Companies Economy Markets

Airlines’ Jet Fuel Costs Jump 56.4% Post-Iran Conflict, DOT Data Reveals

airlines experienced a significant surge in jet fuel expenditures in March, spending 56.

A technician prepares to refuel a Delta Airlines aircraft at the Austin-Bergstrom International Airport on April 10, 2026, in Austin, Texas. (Brandon Bell | Getty Images)
A technician prepares to refuel a Delta Airlines aircraft at the Austin-Bergstrom International Airport on April 10, 2026, in Austin, Texas. (Brandon Bell | Getty Images)

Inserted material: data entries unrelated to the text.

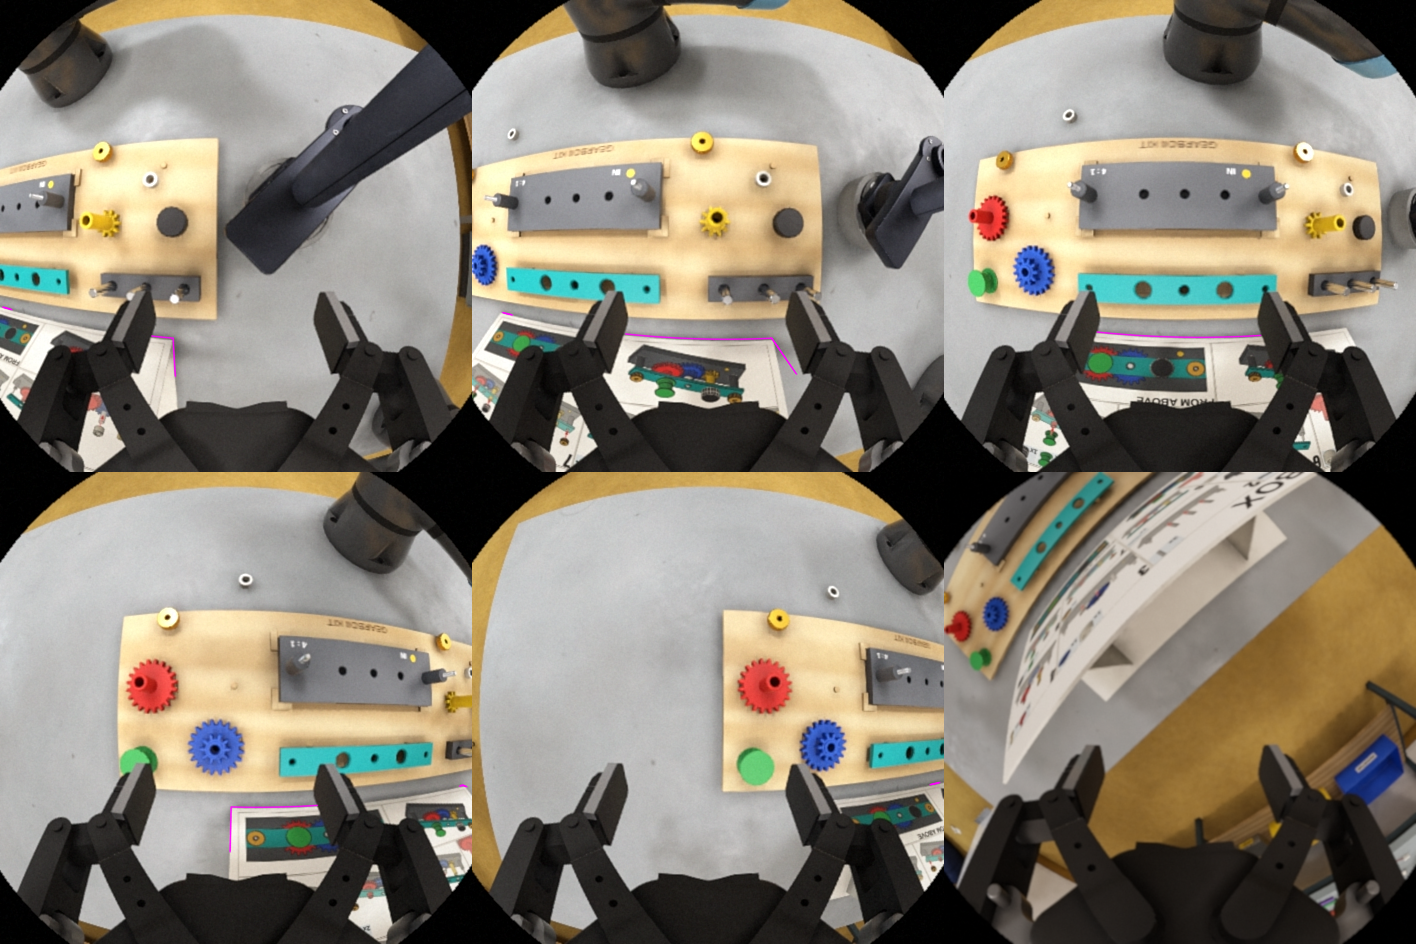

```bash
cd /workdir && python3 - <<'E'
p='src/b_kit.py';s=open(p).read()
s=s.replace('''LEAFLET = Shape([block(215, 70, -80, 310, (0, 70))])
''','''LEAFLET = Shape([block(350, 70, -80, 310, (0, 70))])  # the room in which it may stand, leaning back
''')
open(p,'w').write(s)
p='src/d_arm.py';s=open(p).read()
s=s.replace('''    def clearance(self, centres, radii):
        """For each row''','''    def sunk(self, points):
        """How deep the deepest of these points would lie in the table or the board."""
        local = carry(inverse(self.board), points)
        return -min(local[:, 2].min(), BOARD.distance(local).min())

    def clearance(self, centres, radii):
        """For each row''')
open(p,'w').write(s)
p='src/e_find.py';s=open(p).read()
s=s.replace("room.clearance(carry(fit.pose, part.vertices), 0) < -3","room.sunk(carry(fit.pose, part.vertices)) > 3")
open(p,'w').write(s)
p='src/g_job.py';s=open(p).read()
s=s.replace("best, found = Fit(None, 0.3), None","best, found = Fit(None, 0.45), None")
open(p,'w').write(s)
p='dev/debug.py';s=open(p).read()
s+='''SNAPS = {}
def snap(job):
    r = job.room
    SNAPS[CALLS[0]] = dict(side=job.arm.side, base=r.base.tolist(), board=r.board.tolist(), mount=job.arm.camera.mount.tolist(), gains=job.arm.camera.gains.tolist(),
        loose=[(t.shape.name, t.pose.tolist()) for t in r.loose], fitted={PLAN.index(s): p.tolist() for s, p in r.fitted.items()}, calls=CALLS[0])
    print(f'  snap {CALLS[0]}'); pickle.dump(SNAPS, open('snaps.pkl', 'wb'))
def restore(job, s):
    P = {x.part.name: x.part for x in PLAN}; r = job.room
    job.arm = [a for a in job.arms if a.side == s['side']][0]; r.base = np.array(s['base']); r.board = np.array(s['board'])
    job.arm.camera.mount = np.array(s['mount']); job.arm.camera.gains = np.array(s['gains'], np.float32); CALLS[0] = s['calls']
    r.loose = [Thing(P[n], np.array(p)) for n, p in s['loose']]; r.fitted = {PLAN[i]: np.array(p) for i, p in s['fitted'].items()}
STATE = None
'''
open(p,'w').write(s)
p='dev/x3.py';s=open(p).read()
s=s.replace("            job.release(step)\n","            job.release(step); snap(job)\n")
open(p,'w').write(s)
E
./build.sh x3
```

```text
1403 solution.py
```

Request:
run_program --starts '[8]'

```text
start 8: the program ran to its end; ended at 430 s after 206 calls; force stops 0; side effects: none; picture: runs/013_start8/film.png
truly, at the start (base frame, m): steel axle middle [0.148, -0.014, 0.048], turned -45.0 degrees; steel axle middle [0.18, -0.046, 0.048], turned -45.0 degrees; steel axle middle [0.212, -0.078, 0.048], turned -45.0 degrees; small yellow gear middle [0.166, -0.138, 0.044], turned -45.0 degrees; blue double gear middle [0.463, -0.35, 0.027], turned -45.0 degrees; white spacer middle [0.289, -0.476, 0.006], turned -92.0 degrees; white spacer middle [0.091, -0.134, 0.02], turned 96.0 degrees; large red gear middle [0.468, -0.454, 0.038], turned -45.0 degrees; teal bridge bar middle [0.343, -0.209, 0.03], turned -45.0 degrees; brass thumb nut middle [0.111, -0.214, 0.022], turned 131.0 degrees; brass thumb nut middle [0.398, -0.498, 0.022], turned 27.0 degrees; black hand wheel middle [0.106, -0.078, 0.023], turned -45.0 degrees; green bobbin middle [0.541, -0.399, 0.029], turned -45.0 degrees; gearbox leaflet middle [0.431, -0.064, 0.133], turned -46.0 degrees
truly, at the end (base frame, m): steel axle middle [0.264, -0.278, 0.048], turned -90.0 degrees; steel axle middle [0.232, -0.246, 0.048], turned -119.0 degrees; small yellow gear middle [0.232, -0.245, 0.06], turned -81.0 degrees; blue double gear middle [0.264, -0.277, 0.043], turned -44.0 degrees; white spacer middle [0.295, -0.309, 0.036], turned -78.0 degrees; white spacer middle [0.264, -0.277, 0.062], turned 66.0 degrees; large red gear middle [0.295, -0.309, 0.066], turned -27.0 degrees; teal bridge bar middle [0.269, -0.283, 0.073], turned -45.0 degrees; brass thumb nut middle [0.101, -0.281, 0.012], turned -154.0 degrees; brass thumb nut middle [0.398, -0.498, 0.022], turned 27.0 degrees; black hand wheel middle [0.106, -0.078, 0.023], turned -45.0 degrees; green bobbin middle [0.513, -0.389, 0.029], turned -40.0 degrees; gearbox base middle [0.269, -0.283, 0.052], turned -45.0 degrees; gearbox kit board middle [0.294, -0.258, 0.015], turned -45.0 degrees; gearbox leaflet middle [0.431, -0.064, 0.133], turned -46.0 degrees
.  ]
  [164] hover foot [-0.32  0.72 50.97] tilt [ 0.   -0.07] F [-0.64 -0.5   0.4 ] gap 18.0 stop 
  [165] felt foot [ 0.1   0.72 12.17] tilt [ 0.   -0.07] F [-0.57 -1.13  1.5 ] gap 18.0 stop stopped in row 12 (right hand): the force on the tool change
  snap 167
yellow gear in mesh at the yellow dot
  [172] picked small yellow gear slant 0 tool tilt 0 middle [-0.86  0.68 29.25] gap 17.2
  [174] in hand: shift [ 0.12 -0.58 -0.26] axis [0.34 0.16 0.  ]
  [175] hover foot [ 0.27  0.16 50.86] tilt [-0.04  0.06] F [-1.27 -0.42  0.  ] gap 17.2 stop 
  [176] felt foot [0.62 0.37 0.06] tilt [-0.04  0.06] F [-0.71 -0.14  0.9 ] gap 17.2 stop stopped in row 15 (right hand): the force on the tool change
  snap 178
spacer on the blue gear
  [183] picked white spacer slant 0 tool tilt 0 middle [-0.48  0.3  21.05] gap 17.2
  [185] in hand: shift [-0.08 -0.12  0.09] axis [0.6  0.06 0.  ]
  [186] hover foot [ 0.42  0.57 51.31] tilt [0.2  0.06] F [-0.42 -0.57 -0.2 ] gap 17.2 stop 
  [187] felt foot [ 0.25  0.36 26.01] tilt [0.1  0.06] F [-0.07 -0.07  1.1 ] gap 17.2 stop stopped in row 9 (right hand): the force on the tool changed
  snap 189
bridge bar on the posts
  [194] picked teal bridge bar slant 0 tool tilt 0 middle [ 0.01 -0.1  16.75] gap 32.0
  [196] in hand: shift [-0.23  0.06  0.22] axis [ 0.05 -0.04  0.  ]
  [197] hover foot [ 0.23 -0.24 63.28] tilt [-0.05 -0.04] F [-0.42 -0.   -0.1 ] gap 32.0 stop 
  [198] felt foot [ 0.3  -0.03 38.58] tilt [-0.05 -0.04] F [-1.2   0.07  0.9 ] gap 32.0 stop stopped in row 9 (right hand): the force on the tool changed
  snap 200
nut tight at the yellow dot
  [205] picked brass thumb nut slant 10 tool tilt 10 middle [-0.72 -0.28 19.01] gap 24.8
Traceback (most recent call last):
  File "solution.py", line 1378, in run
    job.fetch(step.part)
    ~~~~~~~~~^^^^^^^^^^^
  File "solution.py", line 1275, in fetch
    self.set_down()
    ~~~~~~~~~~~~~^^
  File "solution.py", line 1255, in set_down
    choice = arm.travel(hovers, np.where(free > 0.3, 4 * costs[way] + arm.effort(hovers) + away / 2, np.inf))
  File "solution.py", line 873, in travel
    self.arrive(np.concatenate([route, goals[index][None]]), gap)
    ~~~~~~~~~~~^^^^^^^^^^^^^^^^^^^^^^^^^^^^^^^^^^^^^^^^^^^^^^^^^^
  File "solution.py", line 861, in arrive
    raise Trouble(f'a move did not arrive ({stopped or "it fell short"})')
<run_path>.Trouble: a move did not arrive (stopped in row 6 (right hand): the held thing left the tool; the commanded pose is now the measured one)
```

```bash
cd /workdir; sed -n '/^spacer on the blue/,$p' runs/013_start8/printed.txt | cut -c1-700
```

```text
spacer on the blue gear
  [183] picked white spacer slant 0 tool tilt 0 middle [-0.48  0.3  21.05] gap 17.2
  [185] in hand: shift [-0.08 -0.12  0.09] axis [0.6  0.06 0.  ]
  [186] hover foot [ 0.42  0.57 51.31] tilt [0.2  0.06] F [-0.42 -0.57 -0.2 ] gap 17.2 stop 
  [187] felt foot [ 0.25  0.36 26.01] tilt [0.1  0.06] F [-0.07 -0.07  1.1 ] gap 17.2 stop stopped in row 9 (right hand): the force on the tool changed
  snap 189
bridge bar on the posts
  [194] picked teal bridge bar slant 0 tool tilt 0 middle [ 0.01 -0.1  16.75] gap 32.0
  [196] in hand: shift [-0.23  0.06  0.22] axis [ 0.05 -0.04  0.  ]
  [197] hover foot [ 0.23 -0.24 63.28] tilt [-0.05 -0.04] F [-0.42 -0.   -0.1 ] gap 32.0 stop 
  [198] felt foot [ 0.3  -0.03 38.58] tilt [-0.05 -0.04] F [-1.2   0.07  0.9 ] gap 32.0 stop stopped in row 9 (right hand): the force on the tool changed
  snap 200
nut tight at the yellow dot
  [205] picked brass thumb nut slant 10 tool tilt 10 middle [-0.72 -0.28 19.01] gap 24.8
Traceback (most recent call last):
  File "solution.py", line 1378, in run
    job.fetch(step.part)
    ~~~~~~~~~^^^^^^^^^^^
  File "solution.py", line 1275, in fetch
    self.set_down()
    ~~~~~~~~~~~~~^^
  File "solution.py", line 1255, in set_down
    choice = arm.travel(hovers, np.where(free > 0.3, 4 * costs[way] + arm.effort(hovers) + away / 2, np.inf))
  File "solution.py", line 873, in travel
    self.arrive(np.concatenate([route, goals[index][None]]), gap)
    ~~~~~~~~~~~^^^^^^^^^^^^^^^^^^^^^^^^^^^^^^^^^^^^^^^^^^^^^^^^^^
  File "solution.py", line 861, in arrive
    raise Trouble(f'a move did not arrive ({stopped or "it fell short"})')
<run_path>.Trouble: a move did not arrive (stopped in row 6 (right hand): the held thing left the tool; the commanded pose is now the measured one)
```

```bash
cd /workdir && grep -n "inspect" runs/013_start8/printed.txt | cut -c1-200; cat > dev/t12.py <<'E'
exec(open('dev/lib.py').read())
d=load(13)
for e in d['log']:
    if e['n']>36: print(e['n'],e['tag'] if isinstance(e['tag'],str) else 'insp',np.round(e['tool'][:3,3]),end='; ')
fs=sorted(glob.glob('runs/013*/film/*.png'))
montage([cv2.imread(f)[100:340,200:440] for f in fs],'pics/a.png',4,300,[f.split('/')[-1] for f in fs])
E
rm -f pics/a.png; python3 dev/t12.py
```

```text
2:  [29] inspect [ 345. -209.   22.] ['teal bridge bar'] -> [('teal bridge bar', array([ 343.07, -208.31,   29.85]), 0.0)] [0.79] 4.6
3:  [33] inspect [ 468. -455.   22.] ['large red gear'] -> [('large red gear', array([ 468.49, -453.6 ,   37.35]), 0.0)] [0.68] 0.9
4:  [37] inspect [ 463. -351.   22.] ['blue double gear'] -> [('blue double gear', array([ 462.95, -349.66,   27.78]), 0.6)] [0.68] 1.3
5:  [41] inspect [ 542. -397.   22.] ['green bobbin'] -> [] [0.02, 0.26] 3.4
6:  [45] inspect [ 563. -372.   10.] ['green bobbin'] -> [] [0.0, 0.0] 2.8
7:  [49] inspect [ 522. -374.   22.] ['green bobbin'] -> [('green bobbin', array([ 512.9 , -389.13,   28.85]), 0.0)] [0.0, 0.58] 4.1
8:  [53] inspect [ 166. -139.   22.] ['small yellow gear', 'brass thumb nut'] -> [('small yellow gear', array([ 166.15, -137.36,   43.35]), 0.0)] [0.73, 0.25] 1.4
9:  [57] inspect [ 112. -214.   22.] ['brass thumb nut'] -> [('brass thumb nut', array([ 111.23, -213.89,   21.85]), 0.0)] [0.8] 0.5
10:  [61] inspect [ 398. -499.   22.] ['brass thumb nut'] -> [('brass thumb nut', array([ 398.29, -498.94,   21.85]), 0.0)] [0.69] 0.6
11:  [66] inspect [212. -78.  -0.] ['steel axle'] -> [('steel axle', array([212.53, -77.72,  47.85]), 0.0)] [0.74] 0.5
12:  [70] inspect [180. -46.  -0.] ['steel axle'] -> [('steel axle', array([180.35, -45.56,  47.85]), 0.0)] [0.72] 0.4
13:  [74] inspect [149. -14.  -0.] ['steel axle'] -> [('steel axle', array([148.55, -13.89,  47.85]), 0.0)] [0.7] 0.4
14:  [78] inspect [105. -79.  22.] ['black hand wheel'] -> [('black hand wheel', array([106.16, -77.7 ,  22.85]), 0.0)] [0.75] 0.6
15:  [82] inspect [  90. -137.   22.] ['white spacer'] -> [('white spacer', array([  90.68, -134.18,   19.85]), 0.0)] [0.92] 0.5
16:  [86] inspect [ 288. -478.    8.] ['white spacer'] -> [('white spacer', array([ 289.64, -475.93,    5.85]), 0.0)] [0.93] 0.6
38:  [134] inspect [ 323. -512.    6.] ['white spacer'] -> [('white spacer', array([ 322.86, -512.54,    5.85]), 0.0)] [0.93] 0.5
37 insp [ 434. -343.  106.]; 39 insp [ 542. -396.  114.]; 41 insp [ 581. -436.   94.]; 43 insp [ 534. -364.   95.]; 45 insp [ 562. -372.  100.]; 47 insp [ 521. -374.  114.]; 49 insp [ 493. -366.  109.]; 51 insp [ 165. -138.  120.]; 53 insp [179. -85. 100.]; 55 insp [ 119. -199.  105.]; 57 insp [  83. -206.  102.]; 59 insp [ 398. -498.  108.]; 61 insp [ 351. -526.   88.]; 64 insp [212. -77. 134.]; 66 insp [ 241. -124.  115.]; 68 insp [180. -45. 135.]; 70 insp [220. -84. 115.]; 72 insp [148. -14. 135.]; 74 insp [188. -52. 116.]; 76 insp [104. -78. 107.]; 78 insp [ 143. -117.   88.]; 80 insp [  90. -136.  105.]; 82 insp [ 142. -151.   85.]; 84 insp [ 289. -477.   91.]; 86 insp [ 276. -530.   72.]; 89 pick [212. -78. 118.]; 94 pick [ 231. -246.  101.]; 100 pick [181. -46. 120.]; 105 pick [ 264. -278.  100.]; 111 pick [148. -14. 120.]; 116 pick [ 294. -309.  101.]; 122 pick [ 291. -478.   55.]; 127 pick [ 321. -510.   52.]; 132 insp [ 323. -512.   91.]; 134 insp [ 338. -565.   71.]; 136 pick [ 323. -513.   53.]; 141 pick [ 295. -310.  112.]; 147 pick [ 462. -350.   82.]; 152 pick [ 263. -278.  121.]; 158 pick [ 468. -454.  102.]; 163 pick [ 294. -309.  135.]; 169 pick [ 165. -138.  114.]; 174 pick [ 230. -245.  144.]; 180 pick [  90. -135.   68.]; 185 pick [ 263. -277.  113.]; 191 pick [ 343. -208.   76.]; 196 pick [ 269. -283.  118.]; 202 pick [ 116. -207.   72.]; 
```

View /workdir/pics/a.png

U.S. airlines experienced a significant surge in jet fuel expenditures in March, spending 56.4% more than in the preceding month, according to data released by the U.S. Department of Transportation. This substantial increase followed the commencement of U.S.-Israel strikes on Iran, an event that effectively led to the closure of the Strait of Hormuz, a critical global shipping lane.

In March, the total expenditure on jet fuel by U.S. carriers reached $5.06 billion. This marks a considerable rise from the $3.23 billion spent in February. The Department of Transportation also noted that this figure represented a 30% increase compared to what airlines paid for jet fuel in March of the previous year, 2025.

The escalating cost of fuel, which is the second-largest operational expense for airlines after labor, has prompted several carriers to revise their financial outlooks. Many have either lowered or completely withdrawn their earnings guidance for 2026, citing the volatile fuel prices as a primary reason.

In response to the increased costs and to mitigate financial strain, some airlines have begun to scale back their expansion plans. This strategic adjustment aims to reduce overall expenses and avoid accumulating excessive capacity in a market impacted by higher operating costs.

The upward pressure on jet fuel prices intensified in April, with costs in some regions exceeding $4 per gallon. This continued escalation is directly linked to the ongoing conflict and the sustained closure of the Strait of Hormuz.

The financial repercussions of the jet fuel surge have been particularly severe for some carriers. Spirit Airlines, which recently collapsed, cited the sharp rise in jet fuel costs as a major impediment to its plans to exit bankruptcy proceedings by mid-year.

Looking ahead, major airlines have communicated to investors that they anticipate passing on the increased jet fuel costs to consumers. Projections suggest this could occur by early 2027, or potentially by the end of the current year.

Despite the rising costs and economic pressures, current booking trends indicate that consumer travel demand remains robust. Data from the Airlines Reporting Corp. shows that travel agency ticket sales increased by 12% in March compared to the previous year, reaching $10.4 billion. This growth was accompanied by a 5% rise in domestic trips and a 1% increase in international travel.